Environmentally resistant life-stages that allow escape during poor conditions have been widely examined theoretically as a mechanism underlying species coexistence in fluctuating environments. Dormancy is an important life-history strategy that allows individuals to avoid hostile conditions, yet experimentally determining if and when dormancy rescues populations from competitive exclusion has remained a challenge. Here, we use the nematodes Caenorhabditis elegans and its natural competitor C. briggsae to test the role of dormancy for coexistence in fluctuating environments. Under unfavourable conditions, these worms enter an alternative, long-lived, non-feeding larval stage that helps them disperse and survive until circumstances improve. This dauer stage is the functional equivalent of dormancy. We selected strains of C. elegans that had their propensity to become dormant manipulated genetically, then conducted competition assays between C. elegans and C. briggsae under fluctuating temperature conditions.
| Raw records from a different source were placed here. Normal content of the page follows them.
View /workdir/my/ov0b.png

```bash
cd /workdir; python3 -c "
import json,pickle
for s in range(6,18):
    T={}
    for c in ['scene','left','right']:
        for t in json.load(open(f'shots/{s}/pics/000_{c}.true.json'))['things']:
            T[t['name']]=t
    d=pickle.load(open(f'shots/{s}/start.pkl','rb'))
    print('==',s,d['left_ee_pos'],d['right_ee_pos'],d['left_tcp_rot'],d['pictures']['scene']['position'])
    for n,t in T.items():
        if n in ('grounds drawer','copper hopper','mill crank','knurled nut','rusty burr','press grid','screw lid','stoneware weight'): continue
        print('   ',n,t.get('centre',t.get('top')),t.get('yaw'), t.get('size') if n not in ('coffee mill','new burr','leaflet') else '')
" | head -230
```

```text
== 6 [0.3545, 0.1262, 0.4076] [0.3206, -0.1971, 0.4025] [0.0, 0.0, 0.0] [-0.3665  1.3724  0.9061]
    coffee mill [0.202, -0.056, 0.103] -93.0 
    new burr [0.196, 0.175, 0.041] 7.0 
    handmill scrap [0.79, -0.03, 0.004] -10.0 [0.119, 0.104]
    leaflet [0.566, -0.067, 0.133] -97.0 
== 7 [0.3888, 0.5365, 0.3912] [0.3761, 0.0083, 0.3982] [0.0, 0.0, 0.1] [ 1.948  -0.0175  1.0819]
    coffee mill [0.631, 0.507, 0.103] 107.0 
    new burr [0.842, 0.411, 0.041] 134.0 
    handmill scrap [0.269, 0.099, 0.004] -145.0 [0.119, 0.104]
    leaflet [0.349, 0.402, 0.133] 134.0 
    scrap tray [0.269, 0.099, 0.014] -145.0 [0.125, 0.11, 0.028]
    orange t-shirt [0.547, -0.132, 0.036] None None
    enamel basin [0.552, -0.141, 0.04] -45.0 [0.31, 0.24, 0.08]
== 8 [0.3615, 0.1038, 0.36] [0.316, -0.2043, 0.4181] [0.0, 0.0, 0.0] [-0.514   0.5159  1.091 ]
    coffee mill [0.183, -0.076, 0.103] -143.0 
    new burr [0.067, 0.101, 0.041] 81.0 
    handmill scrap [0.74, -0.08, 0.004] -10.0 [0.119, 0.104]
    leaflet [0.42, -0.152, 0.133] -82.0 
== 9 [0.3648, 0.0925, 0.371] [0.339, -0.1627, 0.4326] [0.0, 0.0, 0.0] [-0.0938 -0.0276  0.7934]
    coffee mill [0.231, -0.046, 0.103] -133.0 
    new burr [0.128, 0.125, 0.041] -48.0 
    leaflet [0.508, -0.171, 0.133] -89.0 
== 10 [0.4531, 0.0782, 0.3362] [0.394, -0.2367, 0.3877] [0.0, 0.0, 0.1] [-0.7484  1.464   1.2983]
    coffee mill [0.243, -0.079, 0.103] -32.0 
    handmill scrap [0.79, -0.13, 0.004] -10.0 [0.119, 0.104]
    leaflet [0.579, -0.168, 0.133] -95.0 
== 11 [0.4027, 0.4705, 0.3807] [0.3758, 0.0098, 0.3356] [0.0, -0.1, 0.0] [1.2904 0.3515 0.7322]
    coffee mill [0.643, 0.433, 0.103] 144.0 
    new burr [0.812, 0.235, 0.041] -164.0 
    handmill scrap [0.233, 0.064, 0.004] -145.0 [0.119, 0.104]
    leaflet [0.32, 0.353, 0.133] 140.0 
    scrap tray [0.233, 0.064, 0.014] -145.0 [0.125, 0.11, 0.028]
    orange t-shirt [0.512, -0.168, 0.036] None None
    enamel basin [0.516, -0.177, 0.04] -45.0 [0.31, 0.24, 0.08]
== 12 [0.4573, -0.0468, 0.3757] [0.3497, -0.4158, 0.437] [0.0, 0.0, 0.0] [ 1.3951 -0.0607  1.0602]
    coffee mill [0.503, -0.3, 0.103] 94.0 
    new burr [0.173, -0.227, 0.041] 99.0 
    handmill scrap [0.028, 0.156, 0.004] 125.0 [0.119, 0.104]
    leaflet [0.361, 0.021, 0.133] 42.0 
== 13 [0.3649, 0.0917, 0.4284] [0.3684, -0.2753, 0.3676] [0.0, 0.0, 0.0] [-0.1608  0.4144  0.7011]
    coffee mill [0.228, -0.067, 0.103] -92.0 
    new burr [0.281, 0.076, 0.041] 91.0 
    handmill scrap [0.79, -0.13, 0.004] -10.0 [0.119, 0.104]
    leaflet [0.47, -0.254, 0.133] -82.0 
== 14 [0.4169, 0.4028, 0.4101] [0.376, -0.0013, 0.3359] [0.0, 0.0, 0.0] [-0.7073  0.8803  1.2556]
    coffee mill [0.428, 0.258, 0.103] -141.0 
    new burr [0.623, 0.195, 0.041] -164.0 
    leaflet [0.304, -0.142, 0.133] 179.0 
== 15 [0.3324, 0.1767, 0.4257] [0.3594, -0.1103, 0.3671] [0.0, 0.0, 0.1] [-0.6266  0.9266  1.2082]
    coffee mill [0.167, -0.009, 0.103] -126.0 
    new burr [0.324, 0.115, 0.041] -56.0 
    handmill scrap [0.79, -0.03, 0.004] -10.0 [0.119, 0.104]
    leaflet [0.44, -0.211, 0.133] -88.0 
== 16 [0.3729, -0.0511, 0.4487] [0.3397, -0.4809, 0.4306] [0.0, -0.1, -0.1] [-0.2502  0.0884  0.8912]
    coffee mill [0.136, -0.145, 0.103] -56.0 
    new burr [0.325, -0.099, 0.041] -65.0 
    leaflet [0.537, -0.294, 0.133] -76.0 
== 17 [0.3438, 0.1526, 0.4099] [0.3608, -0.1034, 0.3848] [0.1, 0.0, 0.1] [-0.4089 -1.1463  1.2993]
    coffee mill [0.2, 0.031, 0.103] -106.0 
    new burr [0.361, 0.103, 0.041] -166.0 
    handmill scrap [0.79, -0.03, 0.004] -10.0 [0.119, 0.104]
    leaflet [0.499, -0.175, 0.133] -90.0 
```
Our study is the first to our knowledge to manipulate the dormancy pathway to test the role of this storage mechanism and serves as an empirical example that clarifies when dormancy can help or hinder species coexistence.
Results/Conclusions
Consistent with previous work, we found that C. elegans outcompetes C. briggsae at cold temperatures, C. briggsae outcompetes C. elegans at warm temperatures and both species produce dormant worms in temperature fluctuation experiments. C. elegans has an increased propensity to enter dormancy under high temperatures when it is being outcompeted by C. briggsae. However, C. briggsae also has an increased propensity to enter dormancy at high temperatures, despite outcompeting C. elegans under those conditions. We also competed C. briggsae with strains of C. elegans that had been genetically manipulated to have either higher or lower propensities to enter dormancy. We found that strains with both elevated and dampened dormancy levels, relative to the wild type, reduce the ability of C. elegans to coexist with C. briggsae. Together, these results suggest that the wild-type propensity of C. elegans to enter dormancy may be optimal for coexistence with C. briggsae. The results of this work provide empirical evidence for adaptive bet-hedging and clarify the role of dormancy for coexistence in fluctuating environments.